Ik kon mijn klasgenoten niet zien buiten schooltijd, want ik moest leren om een huishouden
te doen. Ongehoorzaamheid had slagen, vernederingen en beledigingen tot gevolg.
Op
mijn 17e, na jaren van niets zeggen en alles lijdzaam te ondergaan, begon ik dit
niet meer te niet accepteren, omdat ik niet kon begrijpen dat God de bedoeling had
dat ouders hun dochter zo hard behandelen. Ik begon alles te doen wat verboden was
zonder dat mijn ouders iets vermoedden. Tot het op een dag uitkwam dat mijn houding
buitenshuis onwaardig was voor een "goede moslima".
Ik ging meerdere dagen door een
hel, waarbij ik niet het recht had om naar school te gaan. Bij de eerste gelegenheid
die zich voordeed verliet ik het huis, om er nooit meer terug te komen wonen.
Ik
deed aangifte bij de politie en wist dat mijn vader, die in openbare dienst werkte
in onze stad, het niet zou aandurven om me te kwetsen of me te dwingen om naar huis
terug te keren.
Hier stond ik dan, onafhankelijk, zonder religieuze druk, maar nog
meer moslima dan ooit. Ik begon mij met al mijn kracht meer dan ooit aan mijn geloof
vast te klampen, maar nog steeds zonder te proberen te begrijpen wat ik aan het reciteren
was. Ik zei mijn vijf gebeden op, ervan overtuigd dat de islam een religie van liefde
en vrede was en dat God mij zou helpen om gelukkig te zijn.
Als goede moslima, moest
ik er natuurlijk aan denken om te trouwen. Ik koos natuurlijk voor een goede Marokkaanse
moslim en de beproevingen die ik een paar jaar geleden ontvlucht was, begonnen opnieuw.
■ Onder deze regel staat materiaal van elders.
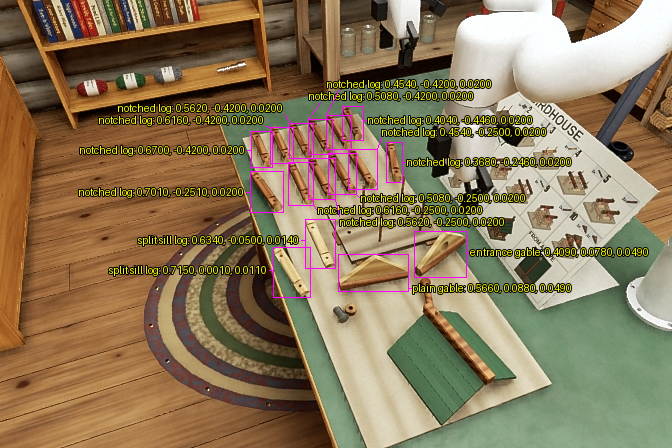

Toch bleef ik met al mijn kracht mijn gebeden opzeggen. Ik voldeed aan de grillen
van mijn man, kookte, maakte schoon, kleedde mij als een zak om welke vorm dan ook
te verhullen, sprak onder geen enkele bedinging met een man, kwam niet zonder hem
buiten, had geen vriendinnen. Het enige wat mocht was gaan werken om hem toe te laten
grote sier te maken.
Na 2 jaar, op een nieuw hoogtepunt van frustraties en niet in
staat om verdere vernederingen, beledigingen en mishandelingen te accepteren, heb
ik de echtscheiding aangevraagd.
Ondanks alles twijfelde ik noch aan onze cultuur,
noch aan onze religie ... Integendeel, ik stortte mij er terug in, maar deze keer
wou ik de gebeden die ik reciteerde begrijpen, dus begon ik de Islam nauwgezetter
te bestuderen. Hoe meer ik leerde hoe meer ik begreep, alles wat ik in mijn gebeden
had opgezegd was in feite alles wat ik haatte in mijn leven.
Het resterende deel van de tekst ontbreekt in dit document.